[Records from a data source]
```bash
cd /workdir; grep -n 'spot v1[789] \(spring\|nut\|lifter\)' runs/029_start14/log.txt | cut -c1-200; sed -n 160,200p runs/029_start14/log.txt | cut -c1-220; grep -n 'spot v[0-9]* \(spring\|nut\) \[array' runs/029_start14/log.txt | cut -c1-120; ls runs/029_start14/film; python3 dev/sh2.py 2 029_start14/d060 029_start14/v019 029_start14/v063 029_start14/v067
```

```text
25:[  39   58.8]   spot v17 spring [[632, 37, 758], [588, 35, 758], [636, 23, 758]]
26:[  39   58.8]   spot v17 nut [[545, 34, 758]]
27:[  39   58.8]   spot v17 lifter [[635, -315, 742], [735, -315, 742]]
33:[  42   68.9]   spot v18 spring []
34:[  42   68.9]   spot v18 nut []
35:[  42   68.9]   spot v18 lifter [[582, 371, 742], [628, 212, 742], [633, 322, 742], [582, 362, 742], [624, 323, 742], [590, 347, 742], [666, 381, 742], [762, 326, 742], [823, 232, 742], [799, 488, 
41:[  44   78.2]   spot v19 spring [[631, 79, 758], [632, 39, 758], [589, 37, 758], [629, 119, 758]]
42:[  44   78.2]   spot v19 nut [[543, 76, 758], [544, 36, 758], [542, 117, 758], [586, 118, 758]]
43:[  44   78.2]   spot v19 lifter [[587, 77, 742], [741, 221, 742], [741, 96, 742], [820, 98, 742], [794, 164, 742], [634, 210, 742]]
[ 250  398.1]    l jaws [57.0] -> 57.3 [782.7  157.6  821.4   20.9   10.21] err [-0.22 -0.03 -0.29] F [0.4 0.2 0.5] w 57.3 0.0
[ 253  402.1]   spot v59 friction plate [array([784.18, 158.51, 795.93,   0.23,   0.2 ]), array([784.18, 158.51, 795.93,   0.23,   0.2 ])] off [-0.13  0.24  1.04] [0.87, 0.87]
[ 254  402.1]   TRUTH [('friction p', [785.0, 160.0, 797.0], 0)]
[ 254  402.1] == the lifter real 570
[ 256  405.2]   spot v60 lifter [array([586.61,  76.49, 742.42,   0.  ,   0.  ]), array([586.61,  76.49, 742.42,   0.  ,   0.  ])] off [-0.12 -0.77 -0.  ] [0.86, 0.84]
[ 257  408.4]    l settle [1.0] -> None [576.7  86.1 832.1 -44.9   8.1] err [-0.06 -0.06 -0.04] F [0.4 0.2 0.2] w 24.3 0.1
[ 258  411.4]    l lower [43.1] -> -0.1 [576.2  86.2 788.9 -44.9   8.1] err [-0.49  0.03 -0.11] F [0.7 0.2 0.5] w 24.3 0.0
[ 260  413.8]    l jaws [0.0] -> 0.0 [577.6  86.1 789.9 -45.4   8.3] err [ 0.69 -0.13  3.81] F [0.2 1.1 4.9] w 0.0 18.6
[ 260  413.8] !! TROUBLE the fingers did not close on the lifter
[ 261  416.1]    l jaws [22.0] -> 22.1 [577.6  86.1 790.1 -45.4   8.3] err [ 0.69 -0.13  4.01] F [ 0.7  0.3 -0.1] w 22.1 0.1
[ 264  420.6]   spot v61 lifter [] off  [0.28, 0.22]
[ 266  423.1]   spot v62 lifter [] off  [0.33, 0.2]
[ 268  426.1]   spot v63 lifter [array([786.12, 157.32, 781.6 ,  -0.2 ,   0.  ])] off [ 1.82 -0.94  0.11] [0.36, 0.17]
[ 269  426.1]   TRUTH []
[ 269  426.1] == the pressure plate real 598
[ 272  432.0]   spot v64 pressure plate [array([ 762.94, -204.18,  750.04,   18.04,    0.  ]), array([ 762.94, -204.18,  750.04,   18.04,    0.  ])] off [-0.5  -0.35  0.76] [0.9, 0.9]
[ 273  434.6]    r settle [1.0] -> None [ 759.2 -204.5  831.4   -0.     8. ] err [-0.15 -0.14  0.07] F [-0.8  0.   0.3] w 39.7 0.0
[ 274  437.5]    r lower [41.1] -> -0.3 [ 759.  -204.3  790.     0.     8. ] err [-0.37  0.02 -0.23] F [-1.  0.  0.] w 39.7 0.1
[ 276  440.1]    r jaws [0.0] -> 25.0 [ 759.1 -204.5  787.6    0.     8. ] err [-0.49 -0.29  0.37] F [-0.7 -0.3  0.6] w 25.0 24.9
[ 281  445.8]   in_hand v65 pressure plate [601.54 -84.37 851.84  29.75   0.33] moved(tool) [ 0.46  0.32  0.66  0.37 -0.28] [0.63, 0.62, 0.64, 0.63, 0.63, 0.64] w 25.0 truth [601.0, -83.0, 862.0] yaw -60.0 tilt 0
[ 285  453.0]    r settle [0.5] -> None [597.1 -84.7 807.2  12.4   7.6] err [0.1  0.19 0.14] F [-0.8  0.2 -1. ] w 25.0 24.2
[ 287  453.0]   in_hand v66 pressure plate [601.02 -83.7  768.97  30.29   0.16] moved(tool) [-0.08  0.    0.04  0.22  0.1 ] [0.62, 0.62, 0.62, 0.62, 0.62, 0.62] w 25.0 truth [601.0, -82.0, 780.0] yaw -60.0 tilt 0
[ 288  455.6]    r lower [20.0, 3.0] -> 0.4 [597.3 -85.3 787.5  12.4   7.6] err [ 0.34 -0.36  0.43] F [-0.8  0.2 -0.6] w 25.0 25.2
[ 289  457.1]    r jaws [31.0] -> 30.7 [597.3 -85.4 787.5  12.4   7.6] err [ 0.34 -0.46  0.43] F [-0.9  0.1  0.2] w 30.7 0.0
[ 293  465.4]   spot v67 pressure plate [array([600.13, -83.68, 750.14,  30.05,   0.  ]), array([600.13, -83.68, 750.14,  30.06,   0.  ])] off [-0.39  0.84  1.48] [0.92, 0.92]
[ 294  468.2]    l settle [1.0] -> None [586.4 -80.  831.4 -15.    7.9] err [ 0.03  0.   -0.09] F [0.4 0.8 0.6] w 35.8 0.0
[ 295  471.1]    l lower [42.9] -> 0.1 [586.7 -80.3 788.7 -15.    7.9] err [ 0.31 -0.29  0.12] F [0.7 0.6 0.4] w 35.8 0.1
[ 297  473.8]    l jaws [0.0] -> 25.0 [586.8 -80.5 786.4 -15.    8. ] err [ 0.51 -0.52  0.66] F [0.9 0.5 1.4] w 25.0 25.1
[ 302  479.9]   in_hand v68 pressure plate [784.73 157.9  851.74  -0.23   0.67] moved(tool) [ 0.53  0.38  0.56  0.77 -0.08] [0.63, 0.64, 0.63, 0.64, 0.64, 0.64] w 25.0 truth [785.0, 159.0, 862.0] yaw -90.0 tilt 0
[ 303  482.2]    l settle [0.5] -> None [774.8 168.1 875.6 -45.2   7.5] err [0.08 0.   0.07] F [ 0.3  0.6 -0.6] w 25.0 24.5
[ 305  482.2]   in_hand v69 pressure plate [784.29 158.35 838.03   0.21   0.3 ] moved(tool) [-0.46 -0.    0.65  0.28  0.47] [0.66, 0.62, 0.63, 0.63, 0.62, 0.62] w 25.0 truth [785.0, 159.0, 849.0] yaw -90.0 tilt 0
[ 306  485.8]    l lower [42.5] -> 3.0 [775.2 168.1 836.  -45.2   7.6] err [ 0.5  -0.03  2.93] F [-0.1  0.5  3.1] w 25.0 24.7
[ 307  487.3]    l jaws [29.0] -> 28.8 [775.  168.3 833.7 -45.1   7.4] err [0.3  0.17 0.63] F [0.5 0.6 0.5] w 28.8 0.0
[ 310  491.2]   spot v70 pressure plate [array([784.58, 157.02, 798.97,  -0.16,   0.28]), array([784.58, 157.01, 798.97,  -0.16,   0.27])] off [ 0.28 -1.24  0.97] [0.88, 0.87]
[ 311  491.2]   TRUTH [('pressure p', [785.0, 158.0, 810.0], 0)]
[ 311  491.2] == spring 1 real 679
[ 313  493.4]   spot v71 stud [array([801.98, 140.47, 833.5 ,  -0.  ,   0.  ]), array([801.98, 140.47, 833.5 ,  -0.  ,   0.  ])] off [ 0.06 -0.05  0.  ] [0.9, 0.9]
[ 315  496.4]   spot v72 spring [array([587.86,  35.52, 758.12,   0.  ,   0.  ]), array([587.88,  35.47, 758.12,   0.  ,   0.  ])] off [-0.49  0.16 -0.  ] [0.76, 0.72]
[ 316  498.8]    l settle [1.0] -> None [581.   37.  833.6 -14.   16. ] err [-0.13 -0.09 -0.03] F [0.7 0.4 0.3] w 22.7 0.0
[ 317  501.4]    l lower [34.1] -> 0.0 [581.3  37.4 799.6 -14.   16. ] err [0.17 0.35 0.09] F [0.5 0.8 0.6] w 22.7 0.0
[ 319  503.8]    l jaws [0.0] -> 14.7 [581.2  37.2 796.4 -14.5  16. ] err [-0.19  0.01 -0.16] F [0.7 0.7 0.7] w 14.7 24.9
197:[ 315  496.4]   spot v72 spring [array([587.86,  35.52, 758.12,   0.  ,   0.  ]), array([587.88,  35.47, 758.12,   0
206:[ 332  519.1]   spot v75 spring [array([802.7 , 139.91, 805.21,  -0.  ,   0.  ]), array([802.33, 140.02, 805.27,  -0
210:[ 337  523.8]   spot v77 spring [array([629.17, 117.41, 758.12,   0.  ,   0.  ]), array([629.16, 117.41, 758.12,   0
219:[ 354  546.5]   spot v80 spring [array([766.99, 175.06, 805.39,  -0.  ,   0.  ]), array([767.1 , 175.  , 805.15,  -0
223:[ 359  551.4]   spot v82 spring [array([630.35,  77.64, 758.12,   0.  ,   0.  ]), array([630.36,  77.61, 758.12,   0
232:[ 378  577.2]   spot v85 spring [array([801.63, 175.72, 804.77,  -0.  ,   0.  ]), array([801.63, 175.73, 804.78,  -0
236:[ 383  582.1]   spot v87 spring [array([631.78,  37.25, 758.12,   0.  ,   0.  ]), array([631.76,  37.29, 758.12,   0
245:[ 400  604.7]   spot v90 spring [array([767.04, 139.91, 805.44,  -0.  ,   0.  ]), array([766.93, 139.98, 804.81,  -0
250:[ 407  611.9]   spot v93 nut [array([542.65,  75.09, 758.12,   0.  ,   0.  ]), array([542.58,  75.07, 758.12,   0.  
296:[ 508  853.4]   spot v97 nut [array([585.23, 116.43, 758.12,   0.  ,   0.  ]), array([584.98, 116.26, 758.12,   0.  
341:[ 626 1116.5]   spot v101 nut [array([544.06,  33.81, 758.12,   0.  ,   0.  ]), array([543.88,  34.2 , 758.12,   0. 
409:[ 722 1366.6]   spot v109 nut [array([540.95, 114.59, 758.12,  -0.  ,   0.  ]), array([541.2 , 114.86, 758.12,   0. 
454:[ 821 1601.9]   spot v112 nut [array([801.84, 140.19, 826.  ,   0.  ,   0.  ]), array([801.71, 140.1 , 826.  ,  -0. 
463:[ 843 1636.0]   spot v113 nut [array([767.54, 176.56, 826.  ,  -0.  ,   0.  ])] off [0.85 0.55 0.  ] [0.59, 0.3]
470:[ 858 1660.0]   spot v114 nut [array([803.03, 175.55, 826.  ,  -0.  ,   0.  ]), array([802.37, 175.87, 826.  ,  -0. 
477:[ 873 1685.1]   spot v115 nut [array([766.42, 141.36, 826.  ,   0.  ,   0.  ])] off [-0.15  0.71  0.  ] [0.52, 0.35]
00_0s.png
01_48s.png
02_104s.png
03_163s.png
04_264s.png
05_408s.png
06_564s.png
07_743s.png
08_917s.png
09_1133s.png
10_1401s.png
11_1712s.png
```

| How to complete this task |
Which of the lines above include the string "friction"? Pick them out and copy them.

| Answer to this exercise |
[ 253  402.1]   spot v59 friction plate [array([784.18, 158.51, 795.93,   0.23,   0.2 ]), array([784.18, 158.51, 795.93,   0.23,   0.2 ])] off [-0.13  0.24  1.04] [0.87, 0.87]
[ 254  402.1]   TRUTH [('friction p', [785.0, 160.0, 797.0], 0)]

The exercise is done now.